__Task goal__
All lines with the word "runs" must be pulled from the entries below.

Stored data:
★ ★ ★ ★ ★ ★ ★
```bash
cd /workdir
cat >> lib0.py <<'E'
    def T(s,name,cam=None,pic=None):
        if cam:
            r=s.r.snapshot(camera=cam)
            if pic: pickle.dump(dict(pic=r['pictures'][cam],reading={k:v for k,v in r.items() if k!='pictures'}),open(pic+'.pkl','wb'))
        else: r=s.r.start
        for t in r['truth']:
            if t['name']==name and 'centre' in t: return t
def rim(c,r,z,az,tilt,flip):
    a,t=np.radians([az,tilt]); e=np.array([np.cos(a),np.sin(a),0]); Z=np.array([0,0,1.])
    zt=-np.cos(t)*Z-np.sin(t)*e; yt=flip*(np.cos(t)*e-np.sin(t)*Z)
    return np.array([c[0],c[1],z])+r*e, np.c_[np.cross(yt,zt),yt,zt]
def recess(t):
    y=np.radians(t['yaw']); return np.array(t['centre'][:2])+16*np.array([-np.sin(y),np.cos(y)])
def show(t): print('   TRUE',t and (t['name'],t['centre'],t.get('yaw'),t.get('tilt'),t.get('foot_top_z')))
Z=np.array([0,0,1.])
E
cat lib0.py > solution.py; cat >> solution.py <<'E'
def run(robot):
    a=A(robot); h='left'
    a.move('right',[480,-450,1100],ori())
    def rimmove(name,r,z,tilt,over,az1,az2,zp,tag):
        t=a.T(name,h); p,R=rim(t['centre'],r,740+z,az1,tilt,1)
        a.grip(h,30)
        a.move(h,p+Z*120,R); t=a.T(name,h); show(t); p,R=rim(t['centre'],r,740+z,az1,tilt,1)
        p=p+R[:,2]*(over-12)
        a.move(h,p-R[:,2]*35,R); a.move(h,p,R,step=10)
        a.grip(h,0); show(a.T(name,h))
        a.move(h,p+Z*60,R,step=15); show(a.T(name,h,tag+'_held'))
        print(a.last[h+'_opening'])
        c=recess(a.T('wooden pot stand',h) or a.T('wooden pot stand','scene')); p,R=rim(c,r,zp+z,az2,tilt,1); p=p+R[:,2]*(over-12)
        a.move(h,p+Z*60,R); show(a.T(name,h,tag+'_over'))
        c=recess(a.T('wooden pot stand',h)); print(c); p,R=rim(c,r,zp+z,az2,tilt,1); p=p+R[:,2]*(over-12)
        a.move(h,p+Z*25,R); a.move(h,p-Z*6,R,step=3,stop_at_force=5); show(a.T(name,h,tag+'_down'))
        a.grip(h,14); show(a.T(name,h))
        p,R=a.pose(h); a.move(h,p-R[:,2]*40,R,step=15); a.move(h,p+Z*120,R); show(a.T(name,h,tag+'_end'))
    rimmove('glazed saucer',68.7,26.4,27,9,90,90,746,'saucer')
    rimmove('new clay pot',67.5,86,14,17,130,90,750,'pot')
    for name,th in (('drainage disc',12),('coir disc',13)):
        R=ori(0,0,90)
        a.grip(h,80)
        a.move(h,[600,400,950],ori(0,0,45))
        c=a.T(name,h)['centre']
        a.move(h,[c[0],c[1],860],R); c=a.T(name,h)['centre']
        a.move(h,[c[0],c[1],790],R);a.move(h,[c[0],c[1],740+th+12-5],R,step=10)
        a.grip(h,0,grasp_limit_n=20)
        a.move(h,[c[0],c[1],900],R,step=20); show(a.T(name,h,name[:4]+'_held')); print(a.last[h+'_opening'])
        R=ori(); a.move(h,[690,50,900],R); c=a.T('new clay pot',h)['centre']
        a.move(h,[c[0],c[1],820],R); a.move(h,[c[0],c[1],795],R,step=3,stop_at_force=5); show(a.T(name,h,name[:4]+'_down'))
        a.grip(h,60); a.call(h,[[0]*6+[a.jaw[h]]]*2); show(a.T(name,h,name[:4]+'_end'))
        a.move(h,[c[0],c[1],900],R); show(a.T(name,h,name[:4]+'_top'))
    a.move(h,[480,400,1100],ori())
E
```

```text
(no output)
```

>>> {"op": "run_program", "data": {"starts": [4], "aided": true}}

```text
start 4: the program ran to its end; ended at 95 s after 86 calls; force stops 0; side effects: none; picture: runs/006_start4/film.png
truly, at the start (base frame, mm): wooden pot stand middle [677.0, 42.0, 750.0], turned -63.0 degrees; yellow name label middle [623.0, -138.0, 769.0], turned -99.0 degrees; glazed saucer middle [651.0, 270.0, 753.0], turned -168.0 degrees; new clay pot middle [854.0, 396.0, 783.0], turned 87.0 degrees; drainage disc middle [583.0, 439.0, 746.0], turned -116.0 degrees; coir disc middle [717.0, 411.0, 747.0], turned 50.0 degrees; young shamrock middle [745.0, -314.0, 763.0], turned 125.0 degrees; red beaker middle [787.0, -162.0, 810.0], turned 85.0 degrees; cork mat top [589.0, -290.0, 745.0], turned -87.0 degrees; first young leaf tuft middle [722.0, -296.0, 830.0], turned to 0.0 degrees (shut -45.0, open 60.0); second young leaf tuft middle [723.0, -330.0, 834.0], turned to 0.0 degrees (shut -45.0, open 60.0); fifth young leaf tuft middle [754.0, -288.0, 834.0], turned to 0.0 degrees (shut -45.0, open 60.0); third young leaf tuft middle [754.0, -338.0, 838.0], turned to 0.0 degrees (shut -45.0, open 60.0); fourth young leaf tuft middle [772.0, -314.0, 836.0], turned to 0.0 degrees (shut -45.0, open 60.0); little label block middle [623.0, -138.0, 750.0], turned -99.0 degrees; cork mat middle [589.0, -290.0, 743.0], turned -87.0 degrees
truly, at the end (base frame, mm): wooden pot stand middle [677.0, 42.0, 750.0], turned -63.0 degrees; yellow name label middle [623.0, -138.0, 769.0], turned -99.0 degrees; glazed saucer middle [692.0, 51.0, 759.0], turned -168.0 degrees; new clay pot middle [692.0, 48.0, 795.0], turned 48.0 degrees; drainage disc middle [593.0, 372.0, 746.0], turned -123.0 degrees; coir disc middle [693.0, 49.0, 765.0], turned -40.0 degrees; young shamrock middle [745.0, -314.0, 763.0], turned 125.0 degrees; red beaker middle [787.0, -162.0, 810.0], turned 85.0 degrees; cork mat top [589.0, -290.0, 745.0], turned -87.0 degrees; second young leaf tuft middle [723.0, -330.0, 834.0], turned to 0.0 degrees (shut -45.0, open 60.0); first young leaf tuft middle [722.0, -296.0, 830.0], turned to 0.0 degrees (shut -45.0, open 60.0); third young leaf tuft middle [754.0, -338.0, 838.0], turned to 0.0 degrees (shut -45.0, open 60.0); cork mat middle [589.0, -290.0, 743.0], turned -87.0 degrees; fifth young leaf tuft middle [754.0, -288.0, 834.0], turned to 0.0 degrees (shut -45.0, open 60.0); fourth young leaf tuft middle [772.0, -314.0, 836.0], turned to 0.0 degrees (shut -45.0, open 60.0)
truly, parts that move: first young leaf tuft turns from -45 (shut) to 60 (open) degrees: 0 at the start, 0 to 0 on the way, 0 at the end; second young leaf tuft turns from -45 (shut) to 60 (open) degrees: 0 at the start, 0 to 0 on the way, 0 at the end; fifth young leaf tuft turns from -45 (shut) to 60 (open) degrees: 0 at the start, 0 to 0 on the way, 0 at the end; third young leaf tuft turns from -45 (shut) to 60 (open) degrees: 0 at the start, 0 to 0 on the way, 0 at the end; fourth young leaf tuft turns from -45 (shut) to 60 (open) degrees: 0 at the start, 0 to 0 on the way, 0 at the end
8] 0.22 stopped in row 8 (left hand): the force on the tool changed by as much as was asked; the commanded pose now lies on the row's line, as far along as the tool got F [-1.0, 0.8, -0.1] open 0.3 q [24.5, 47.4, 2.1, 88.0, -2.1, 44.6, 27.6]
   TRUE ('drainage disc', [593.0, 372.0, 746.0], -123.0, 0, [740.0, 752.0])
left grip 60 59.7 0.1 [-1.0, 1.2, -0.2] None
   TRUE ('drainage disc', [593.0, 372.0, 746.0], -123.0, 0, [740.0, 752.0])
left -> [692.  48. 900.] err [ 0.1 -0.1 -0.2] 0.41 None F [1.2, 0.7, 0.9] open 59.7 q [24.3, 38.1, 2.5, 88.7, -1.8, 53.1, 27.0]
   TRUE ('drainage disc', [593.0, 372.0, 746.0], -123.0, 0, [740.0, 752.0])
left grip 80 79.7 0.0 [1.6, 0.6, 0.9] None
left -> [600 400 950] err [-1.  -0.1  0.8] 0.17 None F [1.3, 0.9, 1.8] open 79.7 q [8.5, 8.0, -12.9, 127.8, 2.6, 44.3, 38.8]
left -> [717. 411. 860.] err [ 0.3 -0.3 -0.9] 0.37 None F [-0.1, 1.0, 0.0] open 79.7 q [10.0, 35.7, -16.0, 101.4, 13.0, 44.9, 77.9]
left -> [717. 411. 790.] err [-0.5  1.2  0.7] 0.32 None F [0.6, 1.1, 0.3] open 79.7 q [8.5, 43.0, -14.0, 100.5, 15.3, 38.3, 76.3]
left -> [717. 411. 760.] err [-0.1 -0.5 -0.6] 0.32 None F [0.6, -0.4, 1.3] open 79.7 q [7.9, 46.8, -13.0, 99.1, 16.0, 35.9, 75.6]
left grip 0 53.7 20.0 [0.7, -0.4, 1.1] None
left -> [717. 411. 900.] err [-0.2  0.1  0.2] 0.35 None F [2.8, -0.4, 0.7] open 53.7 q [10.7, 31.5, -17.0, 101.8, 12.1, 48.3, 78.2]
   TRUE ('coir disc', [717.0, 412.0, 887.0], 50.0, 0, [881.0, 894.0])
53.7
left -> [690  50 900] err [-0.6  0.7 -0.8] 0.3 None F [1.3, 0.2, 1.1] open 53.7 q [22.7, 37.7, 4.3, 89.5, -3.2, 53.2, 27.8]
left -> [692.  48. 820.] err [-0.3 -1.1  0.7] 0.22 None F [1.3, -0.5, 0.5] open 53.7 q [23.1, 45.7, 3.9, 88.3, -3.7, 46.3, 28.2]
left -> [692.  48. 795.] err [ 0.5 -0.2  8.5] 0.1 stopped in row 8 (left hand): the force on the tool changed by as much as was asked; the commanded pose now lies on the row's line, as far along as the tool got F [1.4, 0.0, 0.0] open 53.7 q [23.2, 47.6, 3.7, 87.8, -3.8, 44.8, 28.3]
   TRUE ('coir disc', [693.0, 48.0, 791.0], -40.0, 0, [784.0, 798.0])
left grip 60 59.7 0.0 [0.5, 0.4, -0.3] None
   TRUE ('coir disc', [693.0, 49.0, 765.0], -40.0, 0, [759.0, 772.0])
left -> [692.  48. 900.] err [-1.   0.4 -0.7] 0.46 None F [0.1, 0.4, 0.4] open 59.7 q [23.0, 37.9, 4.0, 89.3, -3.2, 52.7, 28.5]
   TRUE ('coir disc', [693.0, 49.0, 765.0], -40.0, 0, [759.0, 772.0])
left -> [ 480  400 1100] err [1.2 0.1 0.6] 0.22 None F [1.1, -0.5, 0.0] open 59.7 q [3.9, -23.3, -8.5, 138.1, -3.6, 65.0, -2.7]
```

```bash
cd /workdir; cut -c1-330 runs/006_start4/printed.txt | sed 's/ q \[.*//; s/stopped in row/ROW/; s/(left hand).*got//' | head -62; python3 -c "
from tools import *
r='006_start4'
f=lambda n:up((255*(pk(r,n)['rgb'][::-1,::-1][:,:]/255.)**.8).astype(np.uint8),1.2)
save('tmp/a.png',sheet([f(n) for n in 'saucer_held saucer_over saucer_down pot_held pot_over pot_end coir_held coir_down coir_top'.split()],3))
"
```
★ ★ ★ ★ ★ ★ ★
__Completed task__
start 4: the program ran to its end; ended at 95 s after 86 calls; force stops 0; side effects: none; picture: runs/006_start4/film.png
cd /workdir; cut -c1-330 runs/006_start4/printed.txt | sed 's/ q \[.*//; s/stopped in row/ROW/; s/(left hand).*got//' | head -62; python3 -c "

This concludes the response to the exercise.